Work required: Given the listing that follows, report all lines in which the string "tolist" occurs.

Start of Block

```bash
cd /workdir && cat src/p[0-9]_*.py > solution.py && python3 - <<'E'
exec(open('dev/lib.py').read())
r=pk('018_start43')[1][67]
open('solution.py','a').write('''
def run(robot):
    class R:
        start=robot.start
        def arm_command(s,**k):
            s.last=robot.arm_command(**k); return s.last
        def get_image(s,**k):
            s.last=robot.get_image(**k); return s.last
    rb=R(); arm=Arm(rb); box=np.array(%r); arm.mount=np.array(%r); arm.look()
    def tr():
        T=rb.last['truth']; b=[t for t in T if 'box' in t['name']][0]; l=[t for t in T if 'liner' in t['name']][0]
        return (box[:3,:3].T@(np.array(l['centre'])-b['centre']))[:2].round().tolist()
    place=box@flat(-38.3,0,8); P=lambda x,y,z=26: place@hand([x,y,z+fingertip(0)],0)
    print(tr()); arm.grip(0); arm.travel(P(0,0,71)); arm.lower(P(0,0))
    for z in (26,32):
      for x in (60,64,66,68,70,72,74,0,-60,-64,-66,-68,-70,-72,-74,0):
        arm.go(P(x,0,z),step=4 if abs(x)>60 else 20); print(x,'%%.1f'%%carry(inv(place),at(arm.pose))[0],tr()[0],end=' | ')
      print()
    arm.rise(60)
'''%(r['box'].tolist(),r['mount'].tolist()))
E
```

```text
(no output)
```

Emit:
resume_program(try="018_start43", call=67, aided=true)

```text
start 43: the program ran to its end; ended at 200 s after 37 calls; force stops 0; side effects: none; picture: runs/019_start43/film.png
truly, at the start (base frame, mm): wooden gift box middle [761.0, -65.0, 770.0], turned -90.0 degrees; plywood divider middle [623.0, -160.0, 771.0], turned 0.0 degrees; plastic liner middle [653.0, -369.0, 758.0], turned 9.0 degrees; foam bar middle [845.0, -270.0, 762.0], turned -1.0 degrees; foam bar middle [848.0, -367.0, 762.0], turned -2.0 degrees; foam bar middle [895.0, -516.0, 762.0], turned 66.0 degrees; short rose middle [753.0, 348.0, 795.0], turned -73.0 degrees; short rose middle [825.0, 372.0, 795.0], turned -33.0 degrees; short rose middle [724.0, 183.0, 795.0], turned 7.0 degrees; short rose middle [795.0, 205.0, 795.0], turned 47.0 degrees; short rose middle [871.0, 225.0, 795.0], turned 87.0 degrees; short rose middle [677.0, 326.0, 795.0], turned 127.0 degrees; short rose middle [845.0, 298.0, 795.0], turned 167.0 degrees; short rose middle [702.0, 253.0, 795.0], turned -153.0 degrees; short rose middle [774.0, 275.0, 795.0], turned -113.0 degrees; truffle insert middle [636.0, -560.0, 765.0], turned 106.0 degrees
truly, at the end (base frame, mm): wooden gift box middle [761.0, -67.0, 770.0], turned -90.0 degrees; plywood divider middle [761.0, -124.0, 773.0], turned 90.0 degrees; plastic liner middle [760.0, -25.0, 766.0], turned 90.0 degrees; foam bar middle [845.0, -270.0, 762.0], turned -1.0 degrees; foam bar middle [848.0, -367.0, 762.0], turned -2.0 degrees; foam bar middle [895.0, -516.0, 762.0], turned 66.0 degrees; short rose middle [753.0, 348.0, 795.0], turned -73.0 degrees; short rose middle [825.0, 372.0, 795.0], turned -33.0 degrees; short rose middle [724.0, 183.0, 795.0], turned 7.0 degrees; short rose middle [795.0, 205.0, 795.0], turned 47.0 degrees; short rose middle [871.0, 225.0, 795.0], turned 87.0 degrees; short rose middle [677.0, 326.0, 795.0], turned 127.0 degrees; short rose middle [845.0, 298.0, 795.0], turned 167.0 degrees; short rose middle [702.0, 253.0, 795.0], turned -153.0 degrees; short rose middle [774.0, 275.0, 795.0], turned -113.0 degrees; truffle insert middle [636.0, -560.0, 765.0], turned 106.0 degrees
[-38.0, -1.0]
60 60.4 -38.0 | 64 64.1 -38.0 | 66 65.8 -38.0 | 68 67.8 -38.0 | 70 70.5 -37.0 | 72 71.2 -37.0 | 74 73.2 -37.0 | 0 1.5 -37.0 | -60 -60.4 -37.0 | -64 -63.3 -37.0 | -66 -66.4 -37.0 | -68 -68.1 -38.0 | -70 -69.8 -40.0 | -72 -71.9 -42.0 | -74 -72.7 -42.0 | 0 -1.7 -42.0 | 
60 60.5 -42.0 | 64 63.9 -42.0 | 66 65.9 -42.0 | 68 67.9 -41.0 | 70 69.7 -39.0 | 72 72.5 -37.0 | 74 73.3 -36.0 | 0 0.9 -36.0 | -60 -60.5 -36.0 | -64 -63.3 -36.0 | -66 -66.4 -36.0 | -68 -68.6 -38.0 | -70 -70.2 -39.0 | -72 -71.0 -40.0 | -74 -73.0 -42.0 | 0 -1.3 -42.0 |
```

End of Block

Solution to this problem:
        return (box[:3,:3].T@(np.array(l['centre'])-b['centre']))[:2].round().tolist()
'''%(r['box'].tolist(),r['mount'].tolist()))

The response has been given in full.